Hi!
Can someone please help with part (v) of this question (from the 1993 MX2 HSC paper)?
Also, just a question, I've heard (but I'm not entirely sure) that the question types in the MX2 HSC changed after 2001 - what exactly does this mean? I know they introduced MC in 2012 but I heard something about a change in 2001 as well.
Thanks
The main thing is that from 2001 onwards, mark allocation for each part of a question was promised.
But apart from that, it's especially true with 4U that many past papers liked to test some perhaps common concepts, but in absurdly weird ways in the final exam. (And of course, they were notably more time consuming.) For a question like this, the notation is somewhat peculiar, and the use of graphing in ii) and iii) seems a bit out of place to me. It turns out that part v) is just a recursive argument, but I'm not sure if I've ever seen that kind of pattern in recent papers.
\[ \textbf{1993 HSC 4U Additional} \]
Note that \(n\) is a fixed integer for this question.
\[ \text{By immediately using our existence assumption that }\\ x_n = \cot \theta_n\text{ for some }0<\theta_n<\pi,\text{ we obtain} \\ \boxed{\cot \theta_1 = \cot \theta_{n+1}}. \]
\[ \text{Now upon applying the recursive relationship once, we obtain}\\ \boxed{\cot\theta_1 = \cot 2\theta_n}.\\ \text{But applying it again, we obtain}\\ \boxed{\cot \theta_1 = \cot 2^2\theta_{n-1}}.\\ \text{And just to make it clearer, explicitly applying it once more gives}\\ \boxed{\cot \theta_1= \cot 2^3 \theta_{n-2}}. \]
\[ \text{The idea is that upon further repeated use of this recursion,}\\ \text{we will eventually arrive at }\boxed{\cot \theta_1 = \cot 2^n\theta_1 }. \]
One way of tracking the required power of 2 is to observe that the power plus the index on \(\theta\) must equal to \(n+1\).
\[ \text{At this point, it is now perfectly fine for us to use the general solution}\\ \text{in an attempt to track down all solutions.}\\ \text{Solving }\cot (2^n \theta_1) = \cot\theta_1 \text{ gives}\\ 2^n\theta_1 = k\pi + \theta_1 \implies \boxed{\theta_1 = \frac{k\pi}{2^n-1}}\\ \text{where }k\text{ is an integer.} \]
Note: If you put the \(k\pi\) on the other side, you'd end up with \( \theta_1 = \frac{-k\pi}{2^n-1}\), But that's all good - just sub out \(\ell = -k\) and work with \(\ell\) instead.
\[ \text{But we need to track down which values of }k\text{ give values for }\theta_1\text{ that are not out of bounds.}\\ \text{Recall that we still require }0< \theta_1 < \pi. \]
\[ \text{Subbing into that expression gives}\\ 0 < \frac{k\pi}{2^n-1} < \pi \implies \boxed{0 < k < 2^n -1} \]
Note: Of course, we're assuming that \(2^n -1 > 0\), since \(n \geq 1\).

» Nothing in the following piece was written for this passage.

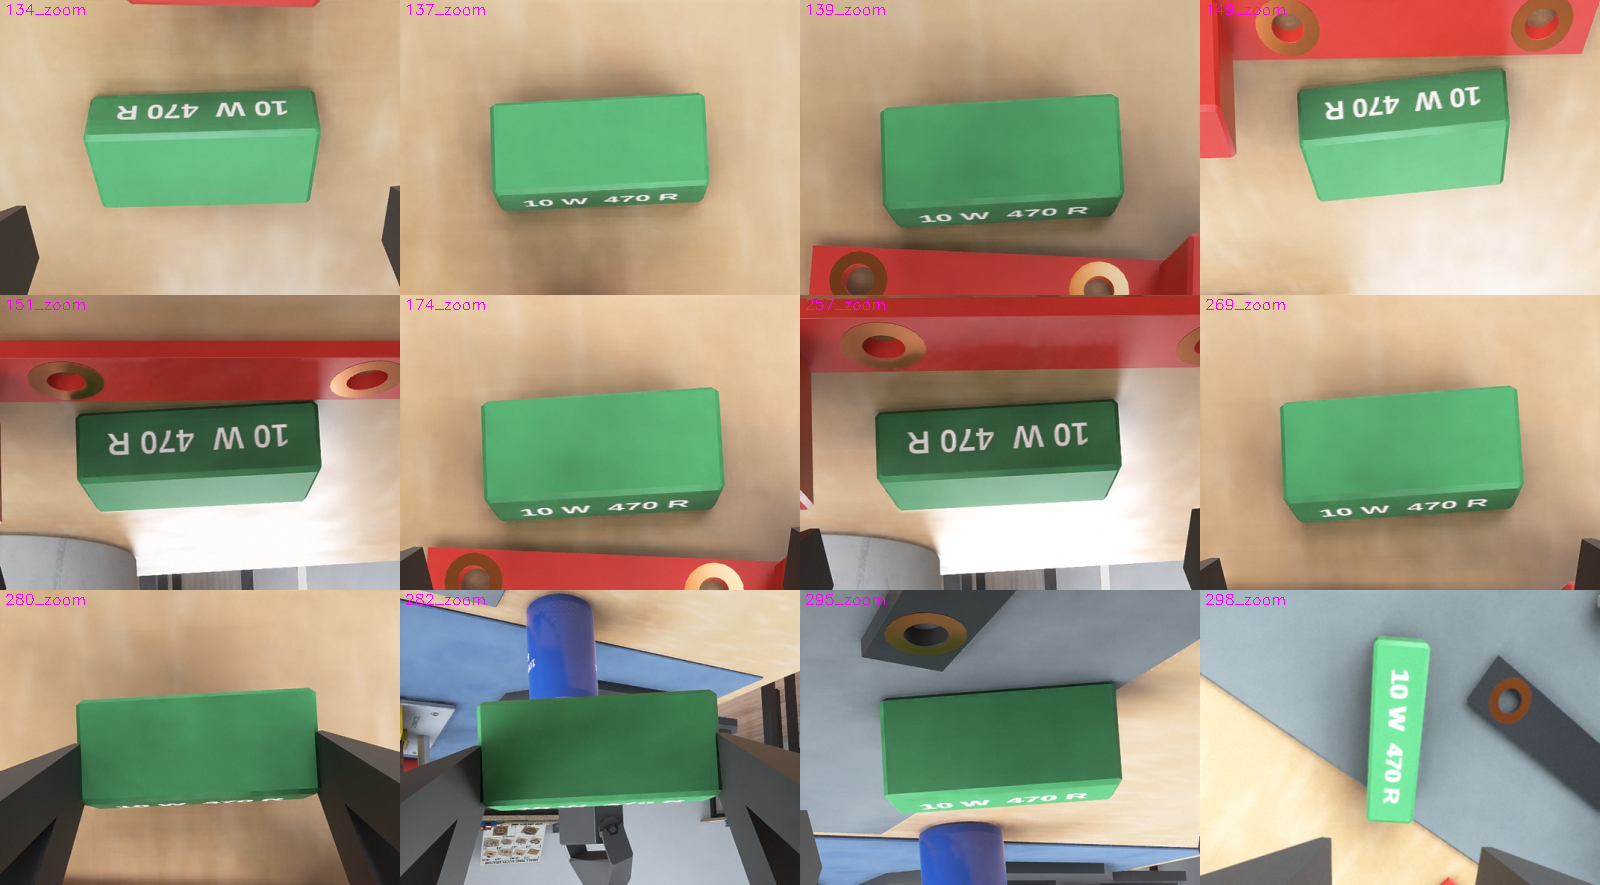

This assumption on \(n\) is not explicitly stated in the question, but is implicitly assumed to be the lowest index.
\[ \text{Hence our valid values for }k\text{ are}\\ k = 1, 2, 3, \dots, 2^n - 2.\\ \text{Which means our final answers are}\\ x_1 = \cot \left( \frac{\pi}{2^n - 1} \right), \, \cot \left( \frac{2\pi}{2^n - 1}\right), \dots, \cot \left( \frac{ (2^n-2)\pi}{2^n -1} \right). \]
Aside: For the interested reader, this question basically shows one special class of consequences when Newton's method is applied on a function that has no roots to begin with. Newton's method is designed with the intention of converging to a root once used often enough, so if we don't have a root, well where
does it converge to?
More often than not, at each iteration we just get some debatably randomised value appearing. In other words, it definitely does not
converge. But this question basically asks - is it possible for the values to start
cycling at some point? That is, could Newton's method somehow exhibit
periodic behaviour? The question more or less answers yes to this question, but challenges us by asking what initial values must we
start with, to exhibit a period of \(n\).